Asynchronous Programming Background
JavaScript engines are built on the concept of a single-threaded event loop. Single-threaded means that only one piece of code is ever executed at a time. Contrast this with languages like Java or C++, where threads can allow multiple different pieces of code to execute at the same time. Maintaining and protecting state when multiple pieces of code can access and change that state is a difficult problem and a frequent source of bugs in thread-based software.
JavaScript engines can only execute one piece of code at a time, so they need to keep track of code that is meant to run. That code is kept in a job queue. Whenever a piece of code is ready to be executed, it is added to the job queue. When the JavaScript engine is finished executing code, the event loop executes the next job in the queue. The event loop is a process inside the JavaScript engine that monitors code execution and manages the job queue. Keep in mind that as a queue, job execution runs from the first job in the queue to the last.
The Event Model
When a user clicks a button or presses a key on the keyboard, an event like onclick
is triggered. That event might respond to the interaction by adding a new job to the back of the job queue. This is JavaScript’s most basic form of asynchronous programming. The event handler code doesn’t execute until the event fires, and when it does execute, it has the appropriate context. For example:
let button = document.getElementById("my-btn");
button.onclick = function(event) {
console.log("Clicked");
};
In this code, console.log("Clicked")
will not be executed until button
is clicked. When button
is clicked, the function assigned to onclick
is added to the back of the job queue and will be executed when all other jobs ahead of it are complete.

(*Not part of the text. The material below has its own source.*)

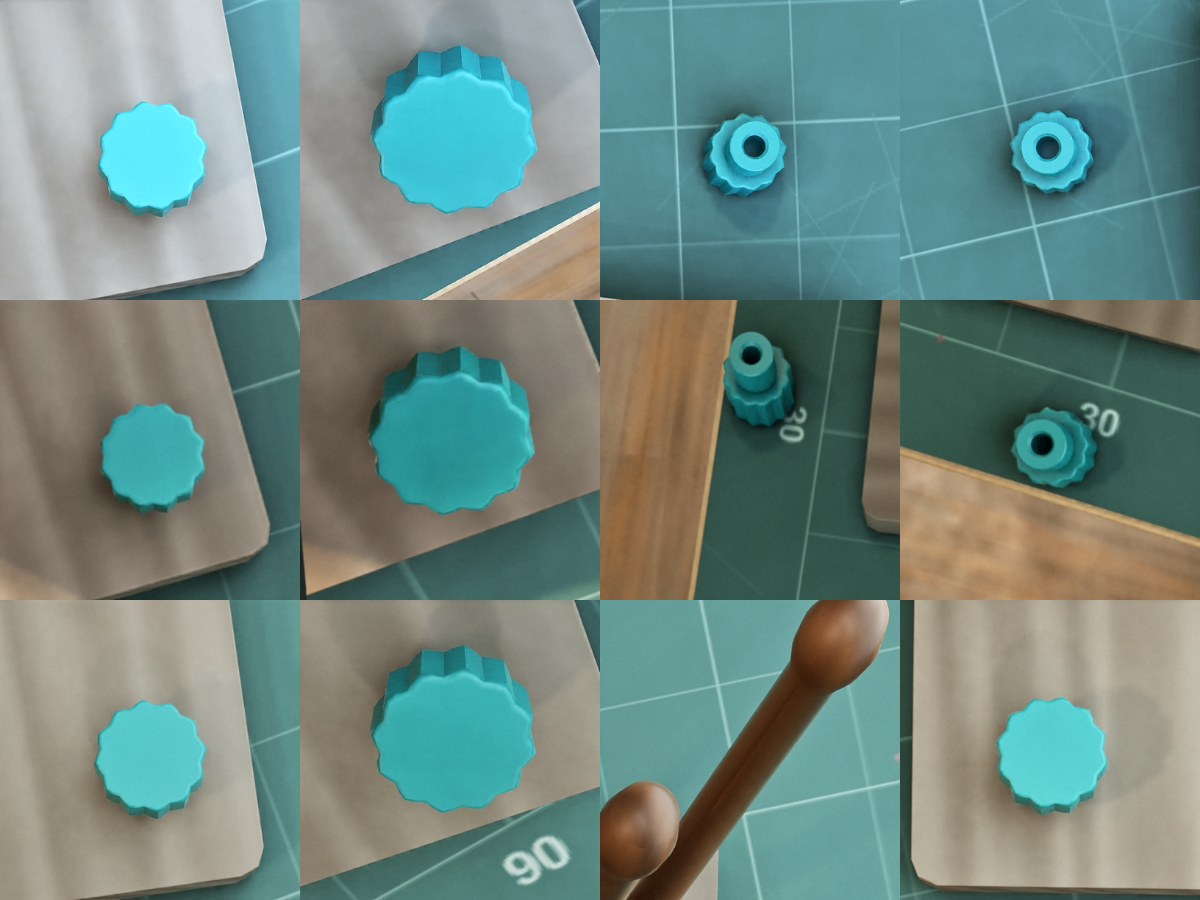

Events work well for simple interactions, but chaining multiple separate asynchronous calls together is more complicated because you must keep track of the event target (button
in the previous example) for each event. Additionally, you need to ensure all appropriate event handlers are added before the first time an event occurs. For instance, if button
were clicked before onclick
is assigned, nothing would happen. So while events are useful for responding to user interactions and similar infrequent functionality, they aren’t very flexible for more complex needs.
The Callback Pattern
When Node.js was created, it advanced the asynchronous programming model by popularizing the callback pattern of programming. The callback pattern is similar to the event model because the asynchronous code doesn’t execute until a later point in time. It’s different because the function to call is passed in as an argument, as shown here:
readFile("example.txt", function(err, contents) {
if (err) {
throw err;
}
console.log(contents);
});
console.log("Hi!");
This example uses the traditional Node.js error-first callback style. The readFile()
function is intended to read from a file on disk (specified as the first argument) and then execute the callback (the second argument) when complete. If there’s an error, the err
argument of the callback is an error object; otherwise, the contents
argument contains the file contents as a string.
Using the callback pattern, readFile()
begins executing immediately and pauses when it starts reading from the disk. That means console.log("Hi!")
is output immediately after readFile()
is called, before console.log(contents)
prints anything. When readFile()
finishes, it adds a new job to the end of the job queue with the callback function and its arguments. That job is then executed upon completion of all other jobs ahead of it.
The callback pattern is more flexible than events because chaining multiple calls together is easier with callbacks. For example:
readFile("example.txt", function(err, contents) {
if (err) {
throw err;
}
writeFile("example.txt", function(err) {
if (err) {
throw err;
}
console.log("File was written!");
});
});
In this code, a successful call to readFile()
results in another asynchronous call, this time to the writeFile()
function. Note that the same basic pattern of checking err
is present in both functions. When readFile()
is complete, it adds a job to the job queue that results in writeFile()
being called (assuming no errors). Then, writeFile()
adds a job to the job queue when it finishes.
This pattern works fairly well, but you can quickly find yourself in callback hell. Callback hell occurs when you nest too many callbacks, like this:
method1(function(err, result) {
if (err) {
throw err;
}
method2(function(err, result) {
if (err) {
throw err;
}
method3(function(err, result) {
if (err) {
throw err;
}
method4(function(err, result) {
if (err) {
throw err;
}
method5(result);
});
});
});
});
Nesting multiple method calls as this example does creates a tangled web of code that is hard to understand and debug. Callbacks also present problems when you want to implement more complex functionality. What if you want two asynchronous operations to run in parallel and notify you when they’re both complete? What if you’d like to start two asynchronous operations at a time but only take the result of the first one to complete?
In these cases, you’d need to track multiple callbacks and cleanup operations, and promises greatly improve such situations.